UNITED STATES DISTRICT COURT

DISTRICT OF NEW HAMPSHIRE

Stephen John Langone, Claimant

v. Case No. 14-cv-89-SM Opinion No. 2015 DNH 019

Carolyn W. Colvin, Acting Commissioner, Social Security Administration, Defendant

O R D E R

Pursuant to 42 U.S.C. §§ 405(g), claimant, Stephen John

Langone, moves to reverse or vacate the Acting Commissioner’s

decision denying his application for Disability Insurance

Benefits (“DIB”) under the Social Security Act, 42 U.S.C. § 423

(the “Act”). The Acting Commissioner objects and moves for an

order affirming her decision.

For the reasons discussed below, claimant’s motion is

denied, and the Acting Commissioner’s motion is granted.

Factual Background

I. Procedural History

On May 9, 2011, claimant filed an application for Disability

Insurance Benefits, alleging that he had been unable to work

since January 15, 2009, due to depression, anxiety, and bipolar disorder. That application was denied on August 23, 2011, and

claimant requested a hearing before an Administrative Law Judge

(“ALJ”).

On October 4, 2012, claimant — represented by counsel — his

wife, and a vocational expert appeared before an ALJ, who

considered claimant’s application de novo. On October 19, 2012,

the ALJ issued his written decision, concluding that claimant was

not disabled, as that term is defined in the Act, at any time

prior to the date of his decision.

The Appeals Council denied claimant’s request for review,

making the ALJ’s denial of claimant’s applications the final

decision of the Acting Commissioner, subject to judicial review.

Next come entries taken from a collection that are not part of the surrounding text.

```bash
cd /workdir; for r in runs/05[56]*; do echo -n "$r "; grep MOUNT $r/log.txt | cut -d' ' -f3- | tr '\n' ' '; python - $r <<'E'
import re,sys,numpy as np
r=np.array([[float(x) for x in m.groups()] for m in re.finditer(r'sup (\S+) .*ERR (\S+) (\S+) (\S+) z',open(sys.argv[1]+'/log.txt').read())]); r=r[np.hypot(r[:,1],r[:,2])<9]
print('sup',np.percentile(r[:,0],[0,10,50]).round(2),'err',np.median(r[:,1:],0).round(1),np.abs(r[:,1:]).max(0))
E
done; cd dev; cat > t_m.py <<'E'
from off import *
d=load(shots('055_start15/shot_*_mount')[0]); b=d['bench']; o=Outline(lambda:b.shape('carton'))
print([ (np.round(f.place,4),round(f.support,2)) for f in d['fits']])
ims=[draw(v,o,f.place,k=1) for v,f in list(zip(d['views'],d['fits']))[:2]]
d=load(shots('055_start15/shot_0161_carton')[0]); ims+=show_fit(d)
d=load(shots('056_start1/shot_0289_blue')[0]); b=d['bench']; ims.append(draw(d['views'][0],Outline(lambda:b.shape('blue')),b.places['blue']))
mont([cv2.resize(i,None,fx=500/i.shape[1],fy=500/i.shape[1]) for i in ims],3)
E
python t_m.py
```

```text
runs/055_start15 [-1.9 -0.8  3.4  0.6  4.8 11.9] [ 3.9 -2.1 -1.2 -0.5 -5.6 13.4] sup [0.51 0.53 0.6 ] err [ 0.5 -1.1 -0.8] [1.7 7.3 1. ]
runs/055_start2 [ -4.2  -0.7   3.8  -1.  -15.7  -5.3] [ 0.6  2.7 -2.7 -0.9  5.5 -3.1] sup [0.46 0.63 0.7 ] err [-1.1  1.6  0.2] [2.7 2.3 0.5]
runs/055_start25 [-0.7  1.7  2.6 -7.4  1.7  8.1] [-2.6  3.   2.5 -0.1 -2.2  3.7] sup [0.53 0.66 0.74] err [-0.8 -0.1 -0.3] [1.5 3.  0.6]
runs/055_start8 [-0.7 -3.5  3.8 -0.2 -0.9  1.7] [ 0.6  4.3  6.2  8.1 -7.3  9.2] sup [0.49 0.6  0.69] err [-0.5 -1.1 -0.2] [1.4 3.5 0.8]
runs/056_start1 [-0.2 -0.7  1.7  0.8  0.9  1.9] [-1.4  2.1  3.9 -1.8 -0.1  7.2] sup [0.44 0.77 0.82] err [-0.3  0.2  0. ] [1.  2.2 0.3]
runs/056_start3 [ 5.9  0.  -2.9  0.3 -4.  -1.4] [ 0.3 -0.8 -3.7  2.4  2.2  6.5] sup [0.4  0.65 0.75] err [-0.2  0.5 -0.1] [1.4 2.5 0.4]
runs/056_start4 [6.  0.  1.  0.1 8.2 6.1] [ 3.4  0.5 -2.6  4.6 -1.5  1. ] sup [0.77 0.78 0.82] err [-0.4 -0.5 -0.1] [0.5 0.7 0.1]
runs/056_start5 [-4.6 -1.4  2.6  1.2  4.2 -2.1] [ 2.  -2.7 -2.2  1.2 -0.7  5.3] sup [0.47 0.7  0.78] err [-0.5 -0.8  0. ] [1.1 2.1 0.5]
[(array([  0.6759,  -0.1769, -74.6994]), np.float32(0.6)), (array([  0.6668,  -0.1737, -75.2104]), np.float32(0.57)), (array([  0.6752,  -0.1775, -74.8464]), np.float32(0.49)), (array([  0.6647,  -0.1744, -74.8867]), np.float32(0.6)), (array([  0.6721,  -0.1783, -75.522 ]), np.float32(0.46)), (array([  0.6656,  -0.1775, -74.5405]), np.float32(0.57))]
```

Subsequently, claimant filed a timely action in this court,

asserting essentially that the ALJ’s decision is not supported by

substantial evidence, the ALJ failed to adequately develop the

record, and claimant did not receive a full and fair hearing.

Claimant then filed a “Motion for Order Reversing the Decision of

the Secretary” (document no. 7). In response, the Commissioner

filed a “Motion for Order Affirming the Decision of the

Commissioner” (document no. 9). Those motions are pending.

2 II. Stipulated Facts

Pursuant to this court’s Local Rule 9.1, the parties have

submitted a statement of stipulated facts which, because it is

part of the court’s record (document no. 10), need not be

recounted in this opinion. Those facts relevant to the

disposition of this matter are discussed as appropriate.

Standard of Review

I. “Substantial Evidence” and Deferential Review

Pursuant to 42 U.S.C. § 405(g), the court is empowered “to

enter, upon the pleadings and transcript of the record, a

judgment affirming, modifying, or reversing the decision of the

Commissioner of Social Security, with or without remanding the

cause for a rehearing.” Factual findings and credibility

determinations made by the Commissioner are conclusive if

supported by substantial evidence. See 42 U.S.C. §§ 405(g); see

also Ortiz v. Sec’y of Health & Human Servs., 955 F.2d 765, 769

(1st Cir. 1991). Substantial evidence is “such relevant evidence

as a reasonable mind might accept as adequate to support a

conclusion.” Consolidated Edison Co. v. NLRB, 305 U.S. 197, 229

(1938). It is something less than a preponderance of the

evidence, so the possibility of drawing two inconsistent

conclusions from the evidence does not prevent an administrative

agency’s finding from being supported by substantial evidence.

3 Consolo v. Federal Maritime Comm’n., 383 U.S. 607, 620 (1966);

see also Richardson v. Perales, 402 U.S. 389, 401 (1971).

This court’s review of the ALJ’s decision is, therefore,

both limited and deferential. The court is not empowered to

consider claimant’s application de novo, nor may it undertake an

independent assessment of whether he is disabled under the Act.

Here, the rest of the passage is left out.